At age 7, Kathryn with her mother returned to India. She was sent to Hebron School for girls, a boarding school in Coonoor, attended by daughters of English government officials and business men, and daughters of American missionaries, where her favorite classes were Bible study and piano lessons. She went home to her parents only at school holidays and delighted in playing new hymns on the reed organ to please her father. At age nine and a half she was baptized by a Telegu pastor, the first missionary’s child to be baptized by an Indian pastor on the Telegu field.
In 1916, she was diagnosed with Bright's disease and sent home to the United States for treatment. She crossed the Pacific with her mother, where on board ship she planned her first program to celebrate her birthday, accompanying others on the piano singing songs from one of her father’s song books and putting on "The Mad Hatter's Tea Party" from Alice in Wonderland.

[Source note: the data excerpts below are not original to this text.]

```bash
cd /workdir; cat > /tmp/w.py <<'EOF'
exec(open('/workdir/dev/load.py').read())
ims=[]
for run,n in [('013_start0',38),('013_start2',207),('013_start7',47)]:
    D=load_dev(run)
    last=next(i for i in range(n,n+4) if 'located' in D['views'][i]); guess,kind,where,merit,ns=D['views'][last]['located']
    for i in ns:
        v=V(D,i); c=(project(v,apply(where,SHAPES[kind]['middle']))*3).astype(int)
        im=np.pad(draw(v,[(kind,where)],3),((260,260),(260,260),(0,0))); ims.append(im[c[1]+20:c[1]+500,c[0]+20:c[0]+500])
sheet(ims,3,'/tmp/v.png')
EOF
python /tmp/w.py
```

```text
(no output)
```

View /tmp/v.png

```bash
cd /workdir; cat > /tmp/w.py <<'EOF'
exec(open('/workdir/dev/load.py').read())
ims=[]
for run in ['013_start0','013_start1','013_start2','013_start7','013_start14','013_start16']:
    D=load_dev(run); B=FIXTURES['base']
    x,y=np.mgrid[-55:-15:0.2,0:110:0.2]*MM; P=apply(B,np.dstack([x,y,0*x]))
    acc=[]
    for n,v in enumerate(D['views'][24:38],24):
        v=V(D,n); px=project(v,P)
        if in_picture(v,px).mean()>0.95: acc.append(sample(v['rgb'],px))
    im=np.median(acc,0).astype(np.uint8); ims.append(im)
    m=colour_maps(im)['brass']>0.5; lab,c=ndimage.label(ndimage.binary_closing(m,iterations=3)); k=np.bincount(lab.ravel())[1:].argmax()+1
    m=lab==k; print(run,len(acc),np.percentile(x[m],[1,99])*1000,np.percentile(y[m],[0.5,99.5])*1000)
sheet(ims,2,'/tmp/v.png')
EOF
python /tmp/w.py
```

After a successful operation to remove infected tonsil roots, she lived in San Diego until she was 14, first with her parents (her father had come home on furlough) and the last 6 months when she boarded with a maiden lady to finish her Freshman High School year.
To complete the last three years of high school, she was sent by train to the Fannie Doane Home for missionaries' children in Granville, Ohio. (Age 15 in the 1920 census living on Front Bridge Street at the American Fanny Doane Home for Missionaries’ Children in Granville, Ohio as a student.) During this time, she accompanied the High School Girls’ Glee Club, competed in oratorical contests, and edited the High School Quarterly. She also started taking piano lessons at the Conservatory, which she continued until her graduation from college. At this time she acquired the nickname of Pat, because people said they were sure she had an Irishman's sense of humor.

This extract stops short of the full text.